Yawning Portal is faithful to the original? They deleted the Hammer of Thunderbolts from Against the Giants.

kosmos1214

Quote from: HappyDaze;1088912Yep. First thing that caught my eye were the maps on page 15 & 23. Took me a minute to realize they flipped the compass orientation on them. WTF ever happened to putting N towards the top of the map?

Just a fun fact to add in here that you guys may be able to use in your games but i know at least a lot of medieval maps arn't oriented to the north but to the east with the ocean at the bottom.
Meaning that theres meany reasons that maps could be oriented to different directions then north.

Motorskills

Just finished Abbey, having a massive blast so far. Will have a bit of a hiatus before The Final Enemy / U3.
"Gosh it's so interesting (profoundly unsurprising) how men with all these opinions about women's differentiation between sexual misconduct, assault and rape reveal themselves to be utterly tone deaf and as a result, systemically part of the problem." - Minnie Driver, December 2017

" Using the phrase "virtue signalling" is \'I\'m a sociopath\' signalling ". J Wright, July 2018

HappyDaze

I am looking to run a D&D 5e game in the near future and GoSM might give me a good starting point. I long loved Greyhawk, and I appreciate what WotC has done with it (i.e., almost entirely leaving it the fuck alone), but I have a few questions.

When in the Greyhawk timeline is GoSM supposed to be set? It seems to be after the Greyhawk Wars, but I'm not certain. Details such as whether knowledge of the Scarlet Brotherhood is public or not are mixed.
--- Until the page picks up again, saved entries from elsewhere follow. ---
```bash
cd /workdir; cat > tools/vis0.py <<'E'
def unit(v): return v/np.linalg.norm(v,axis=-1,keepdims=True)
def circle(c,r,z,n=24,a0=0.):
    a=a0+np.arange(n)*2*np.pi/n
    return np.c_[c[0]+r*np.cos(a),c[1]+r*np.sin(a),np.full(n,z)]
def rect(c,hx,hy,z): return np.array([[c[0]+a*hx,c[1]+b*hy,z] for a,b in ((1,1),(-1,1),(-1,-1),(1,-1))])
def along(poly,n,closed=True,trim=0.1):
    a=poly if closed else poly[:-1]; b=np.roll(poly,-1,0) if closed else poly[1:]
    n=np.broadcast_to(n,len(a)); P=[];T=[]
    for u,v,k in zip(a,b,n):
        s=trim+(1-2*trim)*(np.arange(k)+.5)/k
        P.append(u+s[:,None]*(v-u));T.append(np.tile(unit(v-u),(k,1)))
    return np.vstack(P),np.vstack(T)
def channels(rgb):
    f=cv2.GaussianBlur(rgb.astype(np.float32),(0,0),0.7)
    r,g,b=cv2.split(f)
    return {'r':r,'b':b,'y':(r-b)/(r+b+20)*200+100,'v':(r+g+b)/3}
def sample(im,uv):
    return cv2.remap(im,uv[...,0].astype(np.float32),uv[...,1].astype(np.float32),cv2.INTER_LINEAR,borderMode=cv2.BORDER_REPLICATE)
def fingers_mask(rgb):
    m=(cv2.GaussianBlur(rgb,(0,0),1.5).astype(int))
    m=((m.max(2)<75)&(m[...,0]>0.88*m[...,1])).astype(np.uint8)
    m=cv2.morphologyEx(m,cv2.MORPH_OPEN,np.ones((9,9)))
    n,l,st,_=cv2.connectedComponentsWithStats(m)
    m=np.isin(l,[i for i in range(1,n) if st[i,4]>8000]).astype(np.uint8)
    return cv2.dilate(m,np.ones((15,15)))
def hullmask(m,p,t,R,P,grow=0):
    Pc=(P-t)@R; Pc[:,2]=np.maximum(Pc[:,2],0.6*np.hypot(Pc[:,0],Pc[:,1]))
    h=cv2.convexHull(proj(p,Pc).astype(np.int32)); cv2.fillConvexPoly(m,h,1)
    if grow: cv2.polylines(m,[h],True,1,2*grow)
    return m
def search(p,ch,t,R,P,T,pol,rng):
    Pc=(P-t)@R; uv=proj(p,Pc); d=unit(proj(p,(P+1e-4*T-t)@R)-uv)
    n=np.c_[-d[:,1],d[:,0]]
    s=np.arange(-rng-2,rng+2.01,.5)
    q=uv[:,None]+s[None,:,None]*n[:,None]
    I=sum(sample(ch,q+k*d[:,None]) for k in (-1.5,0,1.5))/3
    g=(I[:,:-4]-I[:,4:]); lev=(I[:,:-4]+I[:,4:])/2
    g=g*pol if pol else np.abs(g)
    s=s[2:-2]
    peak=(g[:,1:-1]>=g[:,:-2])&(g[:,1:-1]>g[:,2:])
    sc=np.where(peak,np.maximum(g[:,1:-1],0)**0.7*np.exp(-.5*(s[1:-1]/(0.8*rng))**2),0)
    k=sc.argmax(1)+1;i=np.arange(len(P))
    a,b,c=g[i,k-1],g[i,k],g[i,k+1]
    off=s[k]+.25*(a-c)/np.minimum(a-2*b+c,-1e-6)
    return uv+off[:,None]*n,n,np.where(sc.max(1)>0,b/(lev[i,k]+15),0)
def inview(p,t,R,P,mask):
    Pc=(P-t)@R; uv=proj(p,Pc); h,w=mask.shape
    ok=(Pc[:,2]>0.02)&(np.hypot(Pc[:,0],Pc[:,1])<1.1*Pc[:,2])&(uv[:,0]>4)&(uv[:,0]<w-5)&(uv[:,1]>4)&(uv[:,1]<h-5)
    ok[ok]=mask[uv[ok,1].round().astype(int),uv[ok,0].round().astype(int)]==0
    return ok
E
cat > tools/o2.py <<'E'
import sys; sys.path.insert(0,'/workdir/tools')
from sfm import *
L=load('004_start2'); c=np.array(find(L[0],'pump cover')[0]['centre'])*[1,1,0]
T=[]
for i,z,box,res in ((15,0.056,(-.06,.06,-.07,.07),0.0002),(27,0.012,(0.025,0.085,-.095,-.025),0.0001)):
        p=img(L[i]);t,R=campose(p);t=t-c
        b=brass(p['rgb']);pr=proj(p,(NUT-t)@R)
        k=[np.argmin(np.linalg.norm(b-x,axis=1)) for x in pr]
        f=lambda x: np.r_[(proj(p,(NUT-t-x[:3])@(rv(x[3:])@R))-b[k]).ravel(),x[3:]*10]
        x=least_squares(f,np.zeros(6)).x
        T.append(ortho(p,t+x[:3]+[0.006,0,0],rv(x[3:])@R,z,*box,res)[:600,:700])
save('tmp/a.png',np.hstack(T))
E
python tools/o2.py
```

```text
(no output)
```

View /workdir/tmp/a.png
Also, there is a ship loading in Saltmarsh that openly works for Iuz and regularly lands in Saltmarsh to buy foodstuffs. Whether this is before or after the Greyhawk Wars, this seems really out of place. What substitution would you recommend for this?

Blood Axe

Come on....who played U2 Danger at Dunwater and actually talked with the Lizardmen and made an alliance with them?  Im betting most parties went in that lair and kicked scaly ass.
To DEFEND: this is the pact.
 But when life loses its meaning
 and is taken for naught...
 then the pact is to AVENGE !

HappyDaze

After looking at it more closely, Ghosts of Saltmarsh is definitely written for a CY 576 Greyhawk rather than a CY 591 Greyhawk (but the "Faithful Quartermasters of Iuz" and their Tiefling captain don't fit in any period of Greyhawk with which I'm familiar). This is predictable as it is taking Saltmarsh back to its roots, but I'm going to have to do a bit of work to change things up for setting the campaign in CY 591. I'm taking a look at the DMG II (3.5e) for a take on an expanded Saltmarsh, but I'm not sure I want it to be that developed. I might use the "small" Saltmarsh from Ghosts along with updating the region to account for the post-war changes to the Flanaess.

Anybody else already done this?

Steven Mitchell

Finally finished most of the book.  It's uneven.  Some useful stuff in it, but "The Styes" adventure is almost unreadable dreck.  Trying to run it would be even worse.  I cannot believe they couldn't do better than that.  Not only is it terribly written, it doesn't mesh with the styles of anything else in the book.  That left a bad taste in my mouth for the whole thing, but I'm aware that I'll get over it and use much of the rest of it.